Under review are the more than 10 disease-modifying therapies (DMTs) approved by the U.S. Food and Drug Administration (FDA) for treating RRMS — the therapeutic goal of DMTs being to decrease the frequency of relapses and prevent disability that accumulates as the disease progresses over decades. As ICER notes in its scoping document, however, such a review is a difficult and complex task. Some neurologists subscribe to the school of thought that the main goal of MS treatment should be eradication of all disease activity, as determined through magnetic resonance imaging (MRI). The relative efficacy of various MS drugs also remains controversial, and several newer drugs can cause life-threatening complications such as central nervous system (CNS) infections, autoimmune disease, cardiac toxicity, liver toxicity, and cancers.
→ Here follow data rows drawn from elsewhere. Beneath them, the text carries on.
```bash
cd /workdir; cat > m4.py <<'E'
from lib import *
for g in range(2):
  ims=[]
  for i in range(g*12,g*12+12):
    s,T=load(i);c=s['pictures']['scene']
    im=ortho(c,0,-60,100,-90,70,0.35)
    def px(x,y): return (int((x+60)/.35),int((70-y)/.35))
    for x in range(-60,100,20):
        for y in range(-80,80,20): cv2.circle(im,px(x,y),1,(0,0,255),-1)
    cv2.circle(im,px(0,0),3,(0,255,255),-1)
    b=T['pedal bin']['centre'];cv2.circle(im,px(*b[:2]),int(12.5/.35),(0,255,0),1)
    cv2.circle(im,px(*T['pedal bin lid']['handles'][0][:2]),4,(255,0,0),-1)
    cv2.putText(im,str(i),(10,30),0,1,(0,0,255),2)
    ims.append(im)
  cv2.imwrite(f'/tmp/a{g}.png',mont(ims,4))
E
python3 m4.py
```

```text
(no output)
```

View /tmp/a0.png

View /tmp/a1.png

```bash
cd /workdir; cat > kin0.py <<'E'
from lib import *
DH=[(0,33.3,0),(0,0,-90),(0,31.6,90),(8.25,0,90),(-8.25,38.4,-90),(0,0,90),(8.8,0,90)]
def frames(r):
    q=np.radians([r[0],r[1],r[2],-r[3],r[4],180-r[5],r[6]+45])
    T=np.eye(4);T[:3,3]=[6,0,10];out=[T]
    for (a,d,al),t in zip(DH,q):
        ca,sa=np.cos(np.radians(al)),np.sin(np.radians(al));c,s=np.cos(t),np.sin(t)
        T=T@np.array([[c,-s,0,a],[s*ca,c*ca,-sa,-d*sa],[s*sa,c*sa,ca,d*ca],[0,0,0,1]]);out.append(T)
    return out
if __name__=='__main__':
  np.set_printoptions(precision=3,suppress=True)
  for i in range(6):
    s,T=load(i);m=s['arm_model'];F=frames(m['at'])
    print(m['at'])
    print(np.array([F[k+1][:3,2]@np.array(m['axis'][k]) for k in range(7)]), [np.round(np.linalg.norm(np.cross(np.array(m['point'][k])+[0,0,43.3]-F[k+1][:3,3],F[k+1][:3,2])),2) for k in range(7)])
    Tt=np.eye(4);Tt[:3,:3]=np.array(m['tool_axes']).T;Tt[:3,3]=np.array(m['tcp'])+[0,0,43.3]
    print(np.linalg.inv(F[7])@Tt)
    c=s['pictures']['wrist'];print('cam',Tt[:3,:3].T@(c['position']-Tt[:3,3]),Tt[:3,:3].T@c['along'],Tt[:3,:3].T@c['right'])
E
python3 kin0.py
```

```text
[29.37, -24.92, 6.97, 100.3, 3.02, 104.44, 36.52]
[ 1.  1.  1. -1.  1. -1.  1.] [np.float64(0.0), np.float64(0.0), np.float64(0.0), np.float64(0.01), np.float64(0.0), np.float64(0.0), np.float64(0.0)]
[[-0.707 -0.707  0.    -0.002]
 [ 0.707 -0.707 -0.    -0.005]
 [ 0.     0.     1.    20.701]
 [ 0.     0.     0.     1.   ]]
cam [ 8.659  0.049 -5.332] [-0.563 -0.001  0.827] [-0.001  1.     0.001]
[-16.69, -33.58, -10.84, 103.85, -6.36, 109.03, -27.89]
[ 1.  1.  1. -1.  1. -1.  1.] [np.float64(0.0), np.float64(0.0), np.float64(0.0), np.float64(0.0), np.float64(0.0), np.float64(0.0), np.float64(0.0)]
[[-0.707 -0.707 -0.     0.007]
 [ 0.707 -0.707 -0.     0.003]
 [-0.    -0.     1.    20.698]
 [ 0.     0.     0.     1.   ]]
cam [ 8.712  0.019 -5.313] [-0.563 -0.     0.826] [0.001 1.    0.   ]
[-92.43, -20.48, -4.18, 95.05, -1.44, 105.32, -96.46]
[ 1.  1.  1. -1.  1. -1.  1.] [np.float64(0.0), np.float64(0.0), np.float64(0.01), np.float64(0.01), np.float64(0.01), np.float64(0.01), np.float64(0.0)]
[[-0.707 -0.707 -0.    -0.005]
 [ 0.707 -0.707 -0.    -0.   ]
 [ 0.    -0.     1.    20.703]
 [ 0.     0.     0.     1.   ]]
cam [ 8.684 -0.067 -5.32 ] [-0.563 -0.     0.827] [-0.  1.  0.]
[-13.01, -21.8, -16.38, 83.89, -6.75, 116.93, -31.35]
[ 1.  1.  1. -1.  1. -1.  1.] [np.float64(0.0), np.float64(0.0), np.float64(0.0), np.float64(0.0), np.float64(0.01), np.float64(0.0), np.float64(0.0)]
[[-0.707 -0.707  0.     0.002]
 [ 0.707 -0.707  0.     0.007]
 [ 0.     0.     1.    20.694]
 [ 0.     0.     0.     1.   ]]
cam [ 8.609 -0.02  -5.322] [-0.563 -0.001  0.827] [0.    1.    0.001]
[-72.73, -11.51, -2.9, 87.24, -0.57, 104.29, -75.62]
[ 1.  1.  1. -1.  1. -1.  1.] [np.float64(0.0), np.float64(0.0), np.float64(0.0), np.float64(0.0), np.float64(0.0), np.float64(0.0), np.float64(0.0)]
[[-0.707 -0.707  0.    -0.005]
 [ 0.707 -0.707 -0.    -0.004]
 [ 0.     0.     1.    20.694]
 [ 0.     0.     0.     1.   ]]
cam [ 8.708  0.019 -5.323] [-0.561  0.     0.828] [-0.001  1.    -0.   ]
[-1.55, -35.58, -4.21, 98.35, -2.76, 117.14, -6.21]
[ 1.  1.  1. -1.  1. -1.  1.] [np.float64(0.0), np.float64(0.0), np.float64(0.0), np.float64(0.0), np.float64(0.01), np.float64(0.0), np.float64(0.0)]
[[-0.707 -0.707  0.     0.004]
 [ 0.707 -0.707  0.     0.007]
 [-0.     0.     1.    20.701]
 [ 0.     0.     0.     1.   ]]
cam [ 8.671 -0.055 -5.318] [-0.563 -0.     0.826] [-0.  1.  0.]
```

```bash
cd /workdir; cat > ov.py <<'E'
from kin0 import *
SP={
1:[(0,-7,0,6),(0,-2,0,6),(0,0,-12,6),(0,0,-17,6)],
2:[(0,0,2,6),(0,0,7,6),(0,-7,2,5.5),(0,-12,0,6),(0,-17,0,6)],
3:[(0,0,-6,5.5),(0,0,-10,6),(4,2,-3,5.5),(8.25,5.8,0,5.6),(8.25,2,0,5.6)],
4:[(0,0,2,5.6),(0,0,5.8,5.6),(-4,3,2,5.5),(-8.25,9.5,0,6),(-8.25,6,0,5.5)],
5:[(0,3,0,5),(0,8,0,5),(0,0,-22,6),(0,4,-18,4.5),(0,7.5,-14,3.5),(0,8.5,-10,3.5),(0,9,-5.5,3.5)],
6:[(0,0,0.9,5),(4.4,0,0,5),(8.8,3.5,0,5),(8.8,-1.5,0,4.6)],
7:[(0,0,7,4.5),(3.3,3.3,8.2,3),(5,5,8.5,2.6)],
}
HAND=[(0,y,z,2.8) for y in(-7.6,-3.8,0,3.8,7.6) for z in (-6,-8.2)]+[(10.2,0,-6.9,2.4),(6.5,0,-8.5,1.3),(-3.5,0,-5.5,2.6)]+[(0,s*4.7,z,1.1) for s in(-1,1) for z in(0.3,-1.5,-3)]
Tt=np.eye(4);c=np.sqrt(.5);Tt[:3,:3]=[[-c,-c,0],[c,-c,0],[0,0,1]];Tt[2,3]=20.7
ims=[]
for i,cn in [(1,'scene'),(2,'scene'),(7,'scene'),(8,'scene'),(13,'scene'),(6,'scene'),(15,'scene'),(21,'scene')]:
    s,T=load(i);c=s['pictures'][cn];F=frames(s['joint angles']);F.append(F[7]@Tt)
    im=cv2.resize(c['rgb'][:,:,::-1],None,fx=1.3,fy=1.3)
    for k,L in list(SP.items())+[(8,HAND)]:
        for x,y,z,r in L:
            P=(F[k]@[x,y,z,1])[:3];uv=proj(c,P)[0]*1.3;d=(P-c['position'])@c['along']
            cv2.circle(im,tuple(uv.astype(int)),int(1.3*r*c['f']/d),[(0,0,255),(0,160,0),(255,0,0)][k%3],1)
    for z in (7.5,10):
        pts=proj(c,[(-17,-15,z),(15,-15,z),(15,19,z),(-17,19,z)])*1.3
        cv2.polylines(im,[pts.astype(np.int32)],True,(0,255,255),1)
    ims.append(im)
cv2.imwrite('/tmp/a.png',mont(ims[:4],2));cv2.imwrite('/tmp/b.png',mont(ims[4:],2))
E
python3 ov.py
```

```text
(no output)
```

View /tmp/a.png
Moreover, RRMS is a heterogeneous disease, and making comparisons across DMT study data complicated.
Drugs to be reviewed in ICER’s analysis — regarding comparative clinical effectiveness, cost-effectiveness, and budget impact on patients and the healthcare system— include:
• Platform agents: interferon beta-1a, peginterferon beta-1a, interferon beta-1b, and glatiramer acetate; particular focus should be given to the comparison of two competing formulations of interferon beta-1a (Rebif and Avonex)
Because there is currently no definitive guideline to assist clinicians in making decisions regarding both initial RRMS therapy and subsequent therapy choices (in cases of treatment failure), considerable uncertainty exists regarding interpretation and application of the current evidence, both in terms of clinical practice and insurance coverage policy. The draft authors note that patient preference plays a role in the scope of the assessment, including a general preference for oral medications over injectable ones, and additionally that advocacy organizations have emphasized that some patients have a low tolerance for risk and are less likely to choose DMTs with known, potentially severe side effects.
The ICER report assessing RRMS treatments will also serve as the basis for deliberation and discussion at a public meeting of the California Technology Assessment Forum(CTAF), a core program of ICER, in February 2017. An independent, regional body of practicing physicians, methodological experts, and leaders in patient advocacy, CTAF’s mission is to provide objective, independent guidance on application of medical evidence to clinical practice and payer policy decisions.
During that February public meeting, the CTAF panel will vote on key questions raised in the report. A policy roundtable of MS patient, clinical, payer, and policy experts will discuss recommendations regarding how to best apply evidence contained in the RRMS report to policy and practice.